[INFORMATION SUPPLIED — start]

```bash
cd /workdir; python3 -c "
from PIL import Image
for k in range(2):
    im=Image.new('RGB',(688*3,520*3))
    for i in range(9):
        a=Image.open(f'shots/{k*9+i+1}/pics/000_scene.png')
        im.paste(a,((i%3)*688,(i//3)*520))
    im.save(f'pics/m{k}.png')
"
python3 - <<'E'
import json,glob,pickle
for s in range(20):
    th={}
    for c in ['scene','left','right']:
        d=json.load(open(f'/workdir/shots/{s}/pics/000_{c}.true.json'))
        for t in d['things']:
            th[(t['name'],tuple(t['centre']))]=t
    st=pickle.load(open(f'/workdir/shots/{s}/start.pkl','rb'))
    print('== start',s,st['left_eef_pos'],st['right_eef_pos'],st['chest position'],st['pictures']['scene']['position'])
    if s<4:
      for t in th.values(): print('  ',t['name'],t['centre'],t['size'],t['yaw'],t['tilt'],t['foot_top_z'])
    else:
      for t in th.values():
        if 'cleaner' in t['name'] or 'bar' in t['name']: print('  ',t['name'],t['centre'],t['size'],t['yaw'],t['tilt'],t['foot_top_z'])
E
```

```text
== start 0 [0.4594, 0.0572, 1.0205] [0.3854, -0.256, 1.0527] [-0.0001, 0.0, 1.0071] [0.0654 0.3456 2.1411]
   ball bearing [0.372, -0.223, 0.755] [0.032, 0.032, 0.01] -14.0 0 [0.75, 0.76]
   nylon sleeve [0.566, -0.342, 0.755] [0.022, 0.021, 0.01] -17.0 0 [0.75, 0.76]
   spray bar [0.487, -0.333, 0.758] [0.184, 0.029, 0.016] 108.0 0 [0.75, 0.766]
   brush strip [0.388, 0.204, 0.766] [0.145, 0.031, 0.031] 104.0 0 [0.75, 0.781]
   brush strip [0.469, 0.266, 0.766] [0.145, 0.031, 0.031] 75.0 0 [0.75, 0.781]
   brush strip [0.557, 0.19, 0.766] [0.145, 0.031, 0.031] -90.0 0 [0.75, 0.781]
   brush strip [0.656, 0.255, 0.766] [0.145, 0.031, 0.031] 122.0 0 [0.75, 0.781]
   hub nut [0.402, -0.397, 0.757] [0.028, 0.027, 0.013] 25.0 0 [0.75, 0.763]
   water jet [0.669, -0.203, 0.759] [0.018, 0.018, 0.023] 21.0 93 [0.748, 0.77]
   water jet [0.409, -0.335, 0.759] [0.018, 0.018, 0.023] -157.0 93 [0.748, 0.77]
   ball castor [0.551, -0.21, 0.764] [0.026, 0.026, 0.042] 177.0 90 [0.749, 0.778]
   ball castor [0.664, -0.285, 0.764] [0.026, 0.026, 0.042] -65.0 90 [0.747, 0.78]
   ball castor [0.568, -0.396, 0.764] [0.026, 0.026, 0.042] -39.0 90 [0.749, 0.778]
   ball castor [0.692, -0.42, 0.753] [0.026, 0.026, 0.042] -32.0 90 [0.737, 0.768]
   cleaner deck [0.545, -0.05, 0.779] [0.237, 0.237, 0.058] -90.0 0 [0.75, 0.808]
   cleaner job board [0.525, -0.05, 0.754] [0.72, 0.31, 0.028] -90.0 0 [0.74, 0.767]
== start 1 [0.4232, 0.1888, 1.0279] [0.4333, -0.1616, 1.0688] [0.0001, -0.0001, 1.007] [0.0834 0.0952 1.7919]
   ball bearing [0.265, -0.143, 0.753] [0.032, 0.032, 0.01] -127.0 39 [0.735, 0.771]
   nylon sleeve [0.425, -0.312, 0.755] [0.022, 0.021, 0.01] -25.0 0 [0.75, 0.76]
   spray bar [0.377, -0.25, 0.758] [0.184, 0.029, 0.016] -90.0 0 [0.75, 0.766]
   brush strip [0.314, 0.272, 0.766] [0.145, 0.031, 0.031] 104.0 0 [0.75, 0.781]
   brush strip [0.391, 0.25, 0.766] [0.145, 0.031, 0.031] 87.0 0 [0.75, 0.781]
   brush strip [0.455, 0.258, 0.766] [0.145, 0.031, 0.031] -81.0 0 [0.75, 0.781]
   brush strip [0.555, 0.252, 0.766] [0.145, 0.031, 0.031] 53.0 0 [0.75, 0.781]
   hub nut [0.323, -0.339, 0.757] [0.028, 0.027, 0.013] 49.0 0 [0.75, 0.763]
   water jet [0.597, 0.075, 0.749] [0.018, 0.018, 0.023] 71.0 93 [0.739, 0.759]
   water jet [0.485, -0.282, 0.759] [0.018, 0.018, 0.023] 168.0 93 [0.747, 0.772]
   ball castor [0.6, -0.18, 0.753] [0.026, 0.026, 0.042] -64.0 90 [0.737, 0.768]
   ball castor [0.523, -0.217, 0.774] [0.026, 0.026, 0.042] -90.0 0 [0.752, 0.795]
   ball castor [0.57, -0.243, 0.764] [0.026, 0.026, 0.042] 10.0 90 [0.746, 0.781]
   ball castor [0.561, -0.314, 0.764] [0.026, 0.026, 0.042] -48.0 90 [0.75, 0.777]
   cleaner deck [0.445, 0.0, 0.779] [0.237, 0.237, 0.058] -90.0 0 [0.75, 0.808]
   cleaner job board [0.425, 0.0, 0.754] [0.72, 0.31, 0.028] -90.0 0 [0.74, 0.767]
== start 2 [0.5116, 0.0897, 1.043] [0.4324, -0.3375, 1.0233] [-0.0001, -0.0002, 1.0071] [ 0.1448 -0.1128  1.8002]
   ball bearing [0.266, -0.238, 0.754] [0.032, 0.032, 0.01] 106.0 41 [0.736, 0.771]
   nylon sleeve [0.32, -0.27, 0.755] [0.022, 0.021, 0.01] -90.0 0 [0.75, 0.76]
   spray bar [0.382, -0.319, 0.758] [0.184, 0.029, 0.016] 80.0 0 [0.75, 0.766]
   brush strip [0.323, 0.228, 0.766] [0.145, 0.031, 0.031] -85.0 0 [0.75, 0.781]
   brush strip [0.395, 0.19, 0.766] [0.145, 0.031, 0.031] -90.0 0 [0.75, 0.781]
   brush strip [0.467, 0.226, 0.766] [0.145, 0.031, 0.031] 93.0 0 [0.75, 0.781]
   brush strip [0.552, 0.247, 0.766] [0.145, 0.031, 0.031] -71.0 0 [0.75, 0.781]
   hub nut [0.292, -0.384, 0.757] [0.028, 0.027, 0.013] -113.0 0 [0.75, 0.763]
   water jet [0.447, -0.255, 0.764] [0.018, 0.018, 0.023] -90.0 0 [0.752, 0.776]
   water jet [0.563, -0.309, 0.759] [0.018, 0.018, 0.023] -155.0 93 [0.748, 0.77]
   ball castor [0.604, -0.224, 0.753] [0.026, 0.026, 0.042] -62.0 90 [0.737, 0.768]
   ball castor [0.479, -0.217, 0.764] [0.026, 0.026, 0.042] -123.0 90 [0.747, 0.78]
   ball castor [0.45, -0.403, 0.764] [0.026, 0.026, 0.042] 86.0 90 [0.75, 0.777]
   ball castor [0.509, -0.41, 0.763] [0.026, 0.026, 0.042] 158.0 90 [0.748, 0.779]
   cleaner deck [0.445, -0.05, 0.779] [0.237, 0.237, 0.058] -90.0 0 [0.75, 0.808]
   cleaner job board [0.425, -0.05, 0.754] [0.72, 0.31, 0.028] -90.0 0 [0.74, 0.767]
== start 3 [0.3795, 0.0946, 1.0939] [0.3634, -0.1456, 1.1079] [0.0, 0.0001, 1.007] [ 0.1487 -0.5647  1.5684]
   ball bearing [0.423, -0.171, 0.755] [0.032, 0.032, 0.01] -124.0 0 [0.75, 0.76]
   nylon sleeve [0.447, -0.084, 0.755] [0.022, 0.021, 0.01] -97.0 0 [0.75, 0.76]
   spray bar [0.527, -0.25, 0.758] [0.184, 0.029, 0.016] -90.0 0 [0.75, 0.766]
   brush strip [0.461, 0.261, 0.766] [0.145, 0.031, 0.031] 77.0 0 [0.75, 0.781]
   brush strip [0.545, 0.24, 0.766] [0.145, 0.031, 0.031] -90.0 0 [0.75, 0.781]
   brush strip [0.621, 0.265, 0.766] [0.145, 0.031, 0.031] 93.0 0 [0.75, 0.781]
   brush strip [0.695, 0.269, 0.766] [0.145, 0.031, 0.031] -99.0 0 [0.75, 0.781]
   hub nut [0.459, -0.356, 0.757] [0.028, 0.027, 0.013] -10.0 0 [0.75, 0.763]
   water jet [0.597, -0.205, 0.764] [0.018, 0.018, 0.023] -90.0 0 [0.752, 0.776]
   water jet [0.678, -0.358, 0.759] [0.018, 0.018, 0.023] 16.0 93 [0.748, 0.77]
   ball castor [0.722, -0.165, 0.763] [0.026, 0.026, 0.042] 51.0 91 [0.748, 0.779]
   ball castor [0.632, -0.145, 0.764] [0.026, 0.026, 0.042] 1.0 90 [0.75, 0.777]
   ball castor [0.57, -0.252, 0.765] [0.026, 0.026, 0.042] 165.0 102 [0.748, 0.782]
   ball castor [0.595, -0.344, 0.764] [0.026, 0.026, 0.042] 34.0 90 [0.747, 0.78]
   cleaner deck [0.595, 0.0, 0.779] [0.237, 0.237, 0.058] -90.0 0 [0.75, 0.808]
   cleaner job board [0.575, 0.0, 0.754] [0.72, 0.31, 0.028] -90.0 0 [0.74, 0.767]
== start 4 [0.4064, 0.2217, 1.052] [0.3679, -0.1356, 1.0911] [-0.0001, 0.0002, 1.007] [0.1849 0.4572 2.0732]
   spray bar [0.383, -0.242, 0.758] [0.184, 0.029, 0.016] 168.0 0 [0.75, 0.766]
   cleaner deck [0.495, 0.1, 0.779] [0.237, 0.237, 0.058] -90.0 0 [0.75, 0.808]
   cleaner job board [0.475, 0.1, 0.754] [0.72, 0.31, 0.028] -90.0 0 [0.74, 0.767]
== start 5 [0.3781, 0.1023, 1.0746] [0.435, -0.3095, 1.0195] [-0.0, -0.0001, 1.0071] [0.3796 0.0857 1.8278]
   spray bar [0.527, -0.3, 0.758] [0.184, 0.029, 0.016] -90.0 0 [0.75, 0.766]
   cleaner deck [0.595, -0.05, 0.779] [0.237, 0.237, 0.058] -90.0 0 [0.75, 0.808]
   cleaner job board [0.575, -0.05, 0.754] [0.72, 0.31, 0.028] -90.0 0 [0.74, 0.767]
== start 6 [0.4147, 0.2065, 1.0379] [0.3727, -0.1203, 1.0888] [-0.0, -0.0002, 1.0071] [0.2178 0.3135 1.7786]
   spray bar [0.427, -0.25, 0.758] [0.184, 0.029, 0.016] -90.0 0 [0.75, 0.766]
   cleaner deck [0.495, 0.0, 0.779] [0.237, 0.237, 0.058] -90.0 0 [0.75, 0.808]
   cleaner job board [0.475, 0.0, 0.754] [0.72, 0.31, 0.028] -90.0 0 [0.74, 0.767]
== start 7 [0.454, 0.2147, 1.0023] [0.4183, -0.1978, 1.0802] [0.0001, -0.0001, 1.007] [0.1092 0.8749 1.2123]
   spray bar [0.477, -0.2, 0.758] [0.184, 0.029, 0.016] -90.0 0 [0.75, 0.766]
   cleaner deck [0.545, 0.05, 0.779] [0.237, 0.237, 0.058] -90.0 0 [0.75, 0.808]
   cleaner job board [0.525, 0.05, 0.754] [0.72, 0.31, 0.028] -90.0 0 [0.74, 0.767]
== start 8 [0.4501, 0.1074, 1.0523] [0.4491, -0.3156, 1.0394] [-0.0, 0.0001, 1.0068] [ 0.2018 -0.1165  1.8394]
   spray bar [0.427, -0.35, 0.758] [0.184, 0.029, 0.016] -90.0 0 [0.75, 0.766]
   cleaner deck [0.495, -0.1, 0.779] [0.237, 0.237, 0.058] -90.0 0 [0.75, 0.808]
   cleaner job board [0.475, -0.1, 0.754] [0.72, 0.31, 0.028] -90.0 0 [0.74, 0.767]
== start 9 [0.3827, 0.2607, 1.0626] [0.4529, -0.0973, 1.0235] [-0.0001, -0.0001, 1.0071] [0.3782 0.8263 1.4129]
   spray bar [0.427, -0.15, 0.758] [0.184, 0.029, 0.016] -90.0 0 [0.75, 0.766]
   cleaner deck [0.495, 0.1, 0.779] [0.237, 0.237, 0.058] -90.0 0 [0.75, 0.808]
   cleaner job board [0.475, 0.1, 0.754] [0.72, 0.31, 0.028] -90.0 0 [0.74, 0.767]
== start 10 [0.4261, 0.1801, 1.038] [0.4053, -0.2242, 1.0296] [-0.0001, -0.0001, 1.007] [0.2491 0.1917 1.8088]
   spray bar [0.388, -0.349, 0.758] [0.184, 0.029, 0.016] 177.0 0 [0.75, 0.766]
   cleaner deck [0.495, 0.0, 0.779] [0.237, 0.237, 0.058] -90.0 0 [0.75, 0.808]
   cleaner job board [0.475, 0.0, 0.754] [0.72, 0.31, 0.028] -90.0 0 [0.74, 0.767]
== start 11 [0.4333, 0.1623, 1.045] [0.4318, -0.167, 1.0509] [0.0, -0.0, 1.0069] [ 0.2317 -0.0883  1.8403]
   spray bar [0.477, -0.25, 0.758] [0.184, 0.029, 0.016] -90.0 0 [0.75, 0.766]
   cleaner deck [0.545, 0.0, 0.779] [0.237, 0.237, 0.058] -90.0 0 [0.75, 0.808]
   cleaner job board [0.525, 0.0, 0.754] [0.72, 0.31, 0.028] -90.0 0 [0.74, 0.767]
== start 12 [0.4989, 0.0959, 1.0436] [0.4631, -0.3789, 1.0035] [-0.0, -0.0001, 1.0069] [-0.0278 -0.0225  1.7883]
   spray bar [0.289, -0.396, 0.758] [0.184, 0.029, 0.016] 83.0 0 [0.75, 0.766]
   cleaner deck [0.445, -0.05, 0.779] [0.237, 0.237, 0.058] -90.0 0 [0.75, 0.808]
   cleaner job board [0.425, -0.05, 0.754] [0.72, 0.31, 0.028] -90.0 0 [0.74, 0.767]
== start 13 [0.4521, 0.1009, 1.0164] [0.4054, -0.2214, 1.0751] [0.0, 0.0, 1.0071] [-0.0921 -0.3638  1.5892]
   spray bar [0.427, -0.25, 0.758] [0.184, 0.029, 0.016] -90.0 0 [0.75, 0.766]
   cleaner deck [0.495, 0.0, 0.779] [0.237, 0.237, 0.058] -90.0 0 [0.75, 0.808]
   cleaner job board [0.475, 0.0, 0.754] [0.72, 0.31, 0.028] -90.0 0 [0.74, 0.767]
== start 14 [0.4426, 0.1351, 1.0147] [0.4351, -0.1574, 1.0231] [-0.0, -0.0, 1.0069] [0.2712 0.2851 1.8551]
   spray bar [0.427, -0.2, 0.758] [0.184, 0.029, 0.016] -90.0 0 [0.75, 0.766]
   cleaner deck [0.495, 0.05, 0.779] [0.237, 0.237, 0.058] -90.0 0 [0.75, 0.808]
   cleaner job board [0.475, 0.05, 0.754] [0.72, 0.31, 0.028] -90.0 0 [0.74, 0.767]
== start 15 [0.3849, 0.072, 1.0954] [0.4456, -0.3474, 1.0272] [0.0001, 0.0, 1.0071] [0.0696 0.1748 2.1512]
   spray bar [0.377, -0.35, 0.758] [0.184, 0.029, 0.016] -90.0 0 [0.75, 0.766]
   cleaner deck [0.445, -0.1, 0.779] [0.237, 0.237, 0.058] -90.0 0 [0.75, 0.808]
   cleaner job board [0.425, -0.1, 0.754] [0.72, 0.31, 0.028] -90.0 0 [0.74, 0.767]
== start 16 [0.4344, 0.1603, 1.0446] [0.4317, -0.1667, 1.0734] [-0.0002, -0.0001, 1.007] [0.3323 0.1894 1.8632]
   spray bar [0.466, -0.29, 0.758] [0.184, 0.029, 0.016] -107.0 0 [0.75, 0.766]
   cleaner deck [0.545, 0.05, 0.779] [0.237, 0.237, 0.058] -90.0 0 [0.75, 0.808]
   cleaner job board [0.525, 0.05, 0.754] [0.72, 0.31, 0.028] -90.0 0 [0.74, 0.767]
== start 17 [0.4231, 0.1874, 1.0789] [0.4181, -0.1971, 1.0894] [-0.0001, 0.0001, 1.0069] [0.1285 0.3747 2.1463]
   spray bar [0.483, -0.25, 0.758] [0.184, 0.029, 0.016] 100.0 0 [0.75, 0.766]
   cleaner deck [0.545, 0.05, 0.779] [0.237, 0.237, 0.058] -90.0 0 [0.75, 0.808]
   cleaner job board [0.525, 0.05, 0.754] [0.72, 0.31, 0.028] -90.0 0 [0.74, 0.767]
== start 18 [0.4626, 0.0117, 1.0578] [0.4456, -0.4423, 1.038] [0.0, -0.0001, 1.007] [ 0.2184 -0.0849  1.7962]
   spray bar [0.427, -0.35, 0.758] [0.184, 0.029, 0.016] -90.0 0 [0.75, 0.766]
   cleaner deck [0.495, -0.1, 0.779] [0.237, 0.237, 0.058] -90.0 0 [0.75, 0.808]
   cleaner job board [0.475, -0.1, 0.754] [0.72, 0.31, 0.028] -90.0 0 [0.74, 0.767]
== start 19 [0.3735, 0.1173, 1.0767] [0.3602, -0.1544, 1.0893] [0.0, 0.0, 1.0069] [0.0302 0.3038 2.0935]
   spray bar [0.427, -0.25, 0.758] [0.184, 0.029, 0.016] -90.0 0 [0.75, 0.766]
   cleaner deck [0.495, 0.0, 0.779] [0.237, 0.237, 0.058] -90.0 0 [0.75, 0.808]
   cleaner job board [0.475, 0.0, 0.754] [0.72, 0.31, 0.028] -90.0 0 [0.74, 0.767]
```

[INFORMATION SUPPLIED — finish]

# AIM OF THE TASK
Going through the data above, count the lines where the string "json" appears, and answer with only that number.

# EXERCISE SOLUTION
2